A guest blog from Emily Finney founder of Bedford Burlesque

We are Bedford has many voices. This is a blog post from one of our local heroes Emily Finney, a young woman who brought Burlesque to Bedford through her Bedford Burlesque shows.

 

“I came across WeAreBedford on Facebook and was thrilled to find out all about them as these guys are doing something I am really passionate about, and that is making Bedford something worthwhile encouraging art, entertainment and excitement

As a proud Bedfordian like so many of my friends I despair when people walk past me and say ‘ Bedford’s crap I cant wait to leave’ and they are right but it is my experience that this is the case in most towns of our size and instead of moaning about it I believe you should take the bull by the horns and do something about it!

I understand from a personal and business level how difficult it can be to break through the ‘Bedford Apathy’. Through my own Burlesque events, I hope I have brought some pizzazz to the town and I plan to continue to do so in every manner possible, and I want to support others who approach the destruction of the apathy in new and exciting ways!

This is exactly what WeAreBedford and a dedicated few are trying to do.
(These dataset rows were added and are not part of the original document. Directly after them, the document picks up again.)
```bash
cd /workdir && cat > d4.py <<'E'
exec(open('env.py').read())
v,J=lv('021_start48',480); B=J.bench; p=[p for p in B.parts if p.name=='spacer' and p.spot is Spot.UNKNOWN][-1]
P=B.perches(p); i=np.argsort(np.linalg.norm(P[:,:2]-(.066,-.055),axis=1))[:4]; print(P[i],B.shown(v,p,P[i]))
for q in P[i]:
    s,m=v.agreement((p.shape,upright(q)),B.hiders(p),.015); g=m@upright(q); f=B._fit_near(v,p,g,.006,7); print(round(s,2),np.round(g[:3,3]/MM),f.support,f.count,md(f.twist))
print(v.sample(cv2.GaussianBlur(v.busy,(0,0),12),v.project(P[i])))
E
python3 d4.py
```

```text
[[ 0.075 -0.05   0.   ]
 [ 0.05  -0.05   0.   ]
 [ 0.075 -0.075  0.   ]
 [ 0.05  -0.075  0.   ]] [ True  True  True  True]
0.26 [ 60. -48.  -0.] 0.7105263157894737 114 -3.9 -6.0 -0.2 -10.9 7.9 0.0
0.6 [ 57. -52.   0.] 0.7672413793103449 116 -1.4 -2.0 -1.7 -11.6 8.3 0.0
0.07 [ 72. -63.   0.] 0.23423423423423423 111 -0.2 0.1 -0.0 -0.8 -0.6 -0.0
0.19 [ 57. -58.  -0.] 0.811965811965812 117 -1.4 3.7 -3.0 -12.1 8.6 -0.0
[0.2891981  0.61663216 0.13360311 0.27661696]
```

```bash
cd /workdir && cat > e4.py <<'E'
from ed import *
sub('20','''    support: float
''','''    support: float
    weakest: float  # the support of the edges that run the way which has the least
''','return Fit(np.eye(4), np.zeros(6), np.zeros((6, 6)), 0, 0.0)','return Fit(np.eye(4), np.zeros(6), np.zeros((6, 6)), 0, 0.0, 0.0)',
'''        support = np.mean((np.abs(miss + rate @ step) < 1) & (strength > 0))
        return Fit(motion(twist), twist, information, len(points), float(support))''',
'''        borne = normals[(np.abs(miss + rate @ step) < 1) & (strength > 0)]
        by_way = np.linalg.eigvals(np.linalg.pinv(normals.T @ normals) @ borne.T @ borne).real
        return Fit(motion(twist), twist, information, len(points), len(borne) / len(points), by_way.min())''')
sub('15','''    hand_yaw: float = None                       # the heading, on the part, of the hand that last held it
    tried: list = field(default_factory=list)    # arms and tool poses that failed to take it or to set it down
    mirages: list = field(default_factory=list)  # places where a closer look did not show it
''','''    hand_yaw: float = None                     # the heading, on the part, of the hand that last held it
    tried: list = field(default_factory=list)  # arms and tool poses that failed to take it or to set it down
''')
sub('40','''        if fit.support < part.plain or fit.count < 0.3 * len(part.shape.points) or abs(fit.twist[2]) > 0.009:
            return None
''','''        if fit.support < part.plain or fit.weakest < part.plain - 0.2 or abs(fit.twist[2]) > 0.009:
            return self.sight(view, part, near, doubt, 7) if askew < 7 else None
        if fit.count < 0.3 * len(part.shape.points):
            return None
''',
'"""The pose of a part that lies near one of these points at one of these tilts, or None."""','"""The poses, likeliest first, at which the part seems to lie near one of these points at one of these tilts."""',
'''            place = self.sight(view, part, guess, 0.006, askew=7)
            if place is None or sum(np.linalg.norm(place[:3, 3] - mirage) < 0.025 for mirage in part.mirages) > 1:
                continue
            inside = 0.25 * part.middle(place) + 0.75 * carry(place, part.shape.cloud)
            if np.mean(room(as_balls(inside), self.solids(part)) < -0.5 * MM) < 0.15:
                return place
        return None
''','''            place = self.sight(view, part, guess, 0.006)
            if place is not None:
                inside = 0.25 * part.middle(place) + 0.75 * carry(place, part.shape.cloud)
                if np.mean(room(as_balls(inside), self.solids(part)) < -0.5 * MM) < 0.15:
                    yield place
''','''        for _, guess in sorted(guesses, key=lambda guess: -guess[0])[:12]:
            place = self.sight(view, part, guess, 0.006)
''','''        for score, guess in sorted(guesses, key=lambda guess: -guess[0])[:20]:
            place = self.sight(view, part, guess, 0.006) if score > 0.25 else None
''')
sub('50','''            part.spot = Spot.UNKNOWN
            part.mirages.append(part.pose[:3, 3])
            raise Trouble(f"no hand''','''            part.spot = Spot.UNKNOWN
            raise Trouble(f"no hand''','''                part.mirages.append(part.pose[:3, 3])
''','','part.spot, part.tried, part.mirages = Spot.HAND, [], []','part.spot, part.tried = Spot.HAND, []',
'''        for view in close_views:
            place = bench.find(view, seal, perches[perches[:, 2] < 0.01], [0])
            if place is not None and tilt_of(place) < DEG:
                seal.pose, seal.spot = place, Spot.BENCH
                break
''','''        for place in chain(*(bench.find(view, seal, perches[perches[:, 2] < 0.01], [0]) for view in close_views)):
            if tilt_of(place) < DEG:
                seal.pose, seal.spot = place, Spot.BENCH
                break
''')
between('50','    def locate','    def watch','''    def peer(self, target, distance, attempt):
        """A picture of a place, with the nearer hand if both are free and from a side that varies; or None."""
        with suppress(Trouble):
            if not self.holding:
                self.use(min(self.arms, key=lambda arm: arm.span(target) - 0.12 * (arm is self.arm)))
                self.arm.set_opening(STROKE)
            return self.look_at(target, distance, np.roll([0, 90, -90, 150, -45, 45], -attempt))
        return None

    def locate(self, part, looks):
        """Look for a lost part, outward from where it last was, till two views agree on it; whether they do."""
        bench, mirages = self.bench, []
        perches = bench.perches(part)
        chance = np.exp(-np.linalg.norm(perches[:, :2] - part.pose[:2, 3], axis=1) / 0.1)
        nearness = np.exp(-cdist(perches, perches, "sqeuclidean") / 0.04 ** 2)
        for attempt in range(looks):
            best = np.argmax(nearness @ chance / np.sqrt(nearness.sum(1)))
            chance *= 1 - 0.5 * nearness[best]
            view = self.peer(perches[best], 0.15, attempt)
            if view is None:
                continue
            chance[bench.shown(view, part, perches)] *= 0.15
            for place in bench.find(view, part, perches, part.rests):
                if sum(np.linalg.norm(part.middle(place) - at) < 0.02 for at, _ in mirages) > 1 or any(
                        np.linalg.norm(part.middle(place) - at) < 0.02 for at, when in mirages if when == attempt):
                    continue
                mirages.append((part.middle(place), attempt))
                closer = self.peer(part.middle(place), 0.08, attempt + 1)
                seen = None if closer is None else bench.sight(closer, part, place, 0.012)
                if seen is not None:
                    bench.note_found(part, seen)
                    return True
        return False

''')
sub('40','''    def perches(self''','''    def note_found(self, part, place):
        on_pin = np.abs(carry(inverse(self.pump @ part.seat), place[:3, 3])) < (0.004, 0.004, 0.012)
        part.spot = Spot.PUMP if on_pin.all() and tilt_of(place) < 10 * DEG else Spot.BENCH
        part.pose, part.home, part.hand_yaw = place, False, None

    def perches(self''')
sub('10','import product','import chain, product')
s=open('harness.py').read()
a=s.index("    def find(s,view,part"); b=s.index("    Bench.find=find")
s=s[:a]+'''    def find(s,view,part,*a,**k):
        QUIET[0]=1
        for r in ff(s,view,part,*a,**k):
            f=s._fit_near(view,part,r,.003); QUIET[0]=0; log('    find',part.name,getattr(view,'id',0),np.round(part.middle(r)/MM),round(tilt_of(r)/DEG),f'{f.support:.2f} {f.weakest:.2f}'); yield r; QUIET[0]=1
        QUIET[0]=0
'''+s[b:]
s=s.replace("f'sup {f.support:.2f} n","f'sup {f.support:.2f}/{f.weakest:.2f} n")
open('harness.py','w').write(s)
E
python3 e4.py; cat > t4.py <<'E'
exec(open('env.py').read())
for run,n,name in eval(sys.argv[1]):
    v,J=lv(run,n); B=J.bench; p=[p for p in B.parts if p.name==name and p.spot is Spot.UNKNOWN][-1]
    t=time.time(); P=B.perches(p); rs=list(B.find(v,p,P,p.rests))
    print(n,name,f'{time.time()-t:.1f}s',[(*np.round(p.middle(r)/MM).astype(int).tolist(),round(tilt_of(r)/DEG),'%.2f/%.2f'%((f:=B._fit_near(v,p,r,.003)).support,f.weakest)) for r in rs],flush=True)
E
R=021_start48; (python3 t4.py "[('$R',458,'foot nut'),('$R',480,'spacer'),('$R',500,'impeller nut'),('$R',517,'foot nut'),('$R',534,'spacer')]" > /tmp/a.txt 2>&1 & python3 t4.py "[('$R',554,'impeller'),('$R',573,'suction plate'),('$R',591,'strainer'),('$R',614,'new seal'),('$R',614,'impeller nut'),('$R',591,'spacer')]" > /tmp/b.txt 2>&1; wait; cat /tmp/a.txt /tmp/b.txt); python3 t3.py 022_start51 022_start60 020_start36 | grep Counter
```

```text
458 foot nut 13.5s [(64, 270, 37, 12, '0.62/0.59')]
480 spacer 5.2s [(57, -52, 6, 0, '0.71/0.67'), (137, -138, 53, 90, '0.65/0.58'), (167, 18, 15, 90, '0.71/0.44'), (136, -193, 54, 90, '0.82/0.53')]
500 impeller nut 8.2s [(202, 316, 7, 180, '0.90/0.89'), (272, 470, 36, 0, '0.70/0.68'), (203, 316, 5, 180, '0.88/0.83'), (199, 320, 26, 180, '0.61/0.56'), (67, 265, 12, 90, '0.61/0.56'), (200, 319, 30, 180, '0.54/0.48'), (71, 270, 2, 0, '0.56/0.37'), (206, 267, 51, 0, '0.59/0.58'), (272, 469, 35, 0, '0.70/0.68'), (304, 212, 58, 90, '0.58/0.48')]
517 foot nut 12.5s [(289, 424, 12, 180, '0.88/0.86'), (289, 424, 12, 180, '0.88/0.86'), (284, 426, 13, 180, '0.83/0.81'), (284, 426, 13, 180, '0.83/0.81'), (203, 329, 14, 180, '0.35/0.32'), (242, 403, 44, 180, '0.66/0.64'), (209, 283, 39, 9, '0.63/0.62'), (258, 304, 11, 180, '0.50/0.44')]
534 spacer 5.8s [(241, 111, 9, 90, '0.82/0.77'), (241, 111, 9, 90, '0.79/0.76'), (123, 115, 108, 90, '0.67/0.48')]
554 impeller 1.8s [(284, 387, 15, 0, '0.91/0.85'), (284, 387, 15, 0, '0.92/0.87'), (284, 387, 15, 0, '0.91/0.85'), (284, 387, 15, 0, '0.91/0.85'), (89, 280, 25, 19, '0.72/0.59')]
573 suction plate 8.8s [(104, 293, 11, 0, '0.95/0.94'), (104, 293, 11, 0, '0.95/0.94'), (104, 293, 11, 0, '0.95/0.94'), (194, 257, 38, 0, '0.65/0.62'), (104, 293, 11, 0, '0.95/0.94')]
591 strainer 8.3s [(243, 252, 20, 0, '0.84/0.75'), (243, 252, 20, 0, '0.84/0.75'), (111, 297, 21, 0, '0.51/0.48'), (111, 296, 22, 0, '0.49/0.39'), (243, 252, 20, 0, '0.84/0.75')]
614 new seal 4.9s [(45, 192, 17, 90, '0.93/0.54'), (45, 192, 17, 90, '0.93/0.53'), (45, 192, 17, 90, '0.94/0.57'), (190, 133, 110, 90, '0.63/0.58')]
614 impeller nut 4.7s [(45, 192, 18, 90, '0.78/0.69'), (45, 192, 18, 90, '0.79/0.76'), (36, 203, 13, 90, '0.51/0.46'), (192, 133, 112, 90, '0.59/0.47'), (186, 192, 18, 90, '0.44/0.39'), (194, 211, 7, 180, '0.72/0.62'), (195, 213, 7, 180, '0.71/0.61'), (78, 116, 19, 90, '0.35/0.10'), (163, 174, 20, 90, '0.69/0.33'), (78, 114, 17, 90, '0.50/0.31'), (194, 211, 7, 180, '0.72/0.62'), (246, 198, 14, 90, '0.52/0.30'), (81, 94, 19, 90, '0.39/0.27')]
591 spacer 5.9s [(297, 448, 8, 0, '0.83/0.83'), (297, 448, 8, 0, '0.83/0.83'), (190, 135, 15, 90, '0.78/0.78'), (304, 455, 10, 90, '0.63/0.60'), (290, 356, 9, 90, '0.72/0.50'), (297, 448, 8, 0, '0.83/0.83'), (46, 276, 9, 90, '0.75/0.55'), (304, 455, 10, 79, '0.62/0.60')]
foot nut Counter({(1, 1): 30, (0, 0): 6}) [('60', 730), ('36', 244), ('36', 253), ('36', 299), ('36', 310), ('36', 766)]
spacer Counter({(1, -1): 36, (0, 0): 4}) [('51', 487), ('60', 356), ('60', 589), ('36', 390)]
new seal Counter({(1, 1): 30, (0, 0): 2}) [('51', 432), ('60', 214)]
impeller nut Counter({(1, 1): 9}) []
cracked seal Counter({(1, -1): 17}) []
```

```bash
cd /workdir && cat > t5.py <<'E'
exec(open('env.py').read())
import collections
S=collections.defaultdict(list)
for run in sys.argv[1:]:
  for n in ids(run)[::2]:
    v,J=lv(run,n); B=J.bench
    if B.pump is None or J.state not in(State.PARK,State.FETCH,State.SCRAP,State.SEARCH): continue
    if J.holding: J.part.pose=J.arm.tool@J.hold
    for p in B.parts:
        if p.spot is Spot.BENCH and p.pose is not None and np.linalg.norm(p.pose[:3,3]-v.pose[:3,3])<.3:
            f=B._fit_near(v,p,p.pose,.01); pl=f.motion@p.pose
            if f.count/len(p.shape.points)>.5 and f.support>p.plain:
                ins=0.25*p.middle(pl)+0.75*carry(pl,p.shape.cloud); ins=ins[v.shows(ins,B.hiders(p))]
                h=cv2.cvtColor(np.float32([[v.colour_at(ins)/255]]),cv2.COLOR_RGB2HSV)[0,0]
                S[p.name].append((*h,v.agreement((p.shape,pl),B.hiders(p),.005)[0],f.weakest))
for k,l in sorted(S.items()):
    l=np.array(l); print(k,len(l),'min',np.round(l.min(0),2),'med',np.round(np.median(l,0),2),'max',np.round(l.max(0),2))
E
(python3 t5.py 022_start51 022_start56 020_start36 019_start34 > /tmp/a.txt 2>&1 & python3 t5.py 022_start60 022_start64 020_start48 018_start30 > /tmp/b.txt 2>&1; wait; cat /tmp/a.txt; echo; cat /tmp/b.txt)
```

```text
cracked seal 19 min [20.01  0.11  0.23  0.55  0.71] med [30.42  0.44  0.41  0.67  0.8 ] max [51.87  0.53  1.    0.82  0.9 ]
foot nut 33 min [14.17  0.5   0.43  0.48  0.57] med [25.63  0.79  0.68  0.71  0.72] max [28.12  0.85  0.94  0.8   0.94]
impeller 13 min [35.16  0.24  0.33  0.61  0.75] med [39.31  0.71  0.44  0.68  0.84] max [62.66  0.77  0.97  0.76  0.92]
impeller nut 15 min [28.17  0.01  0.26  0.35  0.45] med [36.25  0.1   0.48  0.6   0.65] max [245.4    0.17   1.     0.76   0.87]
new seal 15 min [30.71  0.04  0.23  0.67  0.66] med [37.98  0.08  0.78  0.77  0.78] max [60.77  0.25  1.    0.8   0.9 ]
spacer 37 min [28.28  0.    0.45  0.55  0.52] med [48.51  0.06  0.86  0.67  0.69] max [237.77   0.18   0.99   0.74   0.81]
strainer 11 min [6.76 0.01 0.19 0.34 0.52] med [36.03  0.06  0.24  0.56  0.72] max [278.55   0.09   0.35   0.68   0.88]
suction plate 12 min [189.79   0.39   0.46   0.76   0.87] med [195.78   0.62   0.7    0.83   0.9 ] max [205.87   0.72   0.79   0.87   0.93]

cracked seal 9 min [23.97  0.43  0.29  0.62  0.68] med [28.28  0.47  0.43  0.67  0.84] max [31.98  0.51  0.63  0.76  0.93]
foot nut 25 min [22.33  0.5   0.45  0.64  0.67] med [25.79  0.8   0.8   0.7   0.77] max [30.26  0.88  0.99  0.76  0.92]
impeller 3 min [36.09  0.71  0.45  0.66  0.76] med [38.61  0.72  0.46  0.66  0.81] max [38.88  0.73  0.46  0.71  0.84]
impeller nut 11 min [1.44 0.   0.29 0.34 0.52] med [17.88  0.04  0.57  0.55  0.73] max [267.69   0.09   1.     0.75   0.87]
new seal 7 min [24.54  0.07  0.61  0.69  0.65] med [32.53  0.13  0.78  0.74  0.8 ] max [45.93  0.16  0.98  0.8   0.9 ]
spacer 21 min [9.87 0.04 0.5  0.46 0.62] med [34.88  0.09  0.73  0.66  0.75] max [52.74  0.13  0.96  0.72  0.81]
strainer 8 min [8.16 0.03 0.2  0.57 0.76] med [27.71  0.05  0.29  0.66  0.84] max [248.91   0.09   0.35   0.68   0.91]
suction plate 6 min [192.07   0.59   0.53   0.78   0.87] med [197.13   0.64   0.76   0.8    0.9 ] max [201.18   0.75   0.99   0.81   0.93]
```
I for one have been amazed how many creative people have come out of the woodwork and how many people love a community event, this doesn’t feel like a one off either, it packs a punch, grasps peoples imaginations and shows you what you can do if you just grit your teeth and have the back up of amazing people! What Kayte and Erica have done is inspire people, which is an astounding achievement and they should be very proud!

I will be there to support the event along with all of Bedford I hope. Personally am looking forward to Esquires Acoustic Stage and the Craft Stalls and can’t wait to enjoy what is sure to be a great atmosphere and a fantastic weekender.

Guys…When you do the next one, count me in.”

 

(Emily– MD/Founder of Emily Presents (Bedford Burlesque & Bazaar and other fun things)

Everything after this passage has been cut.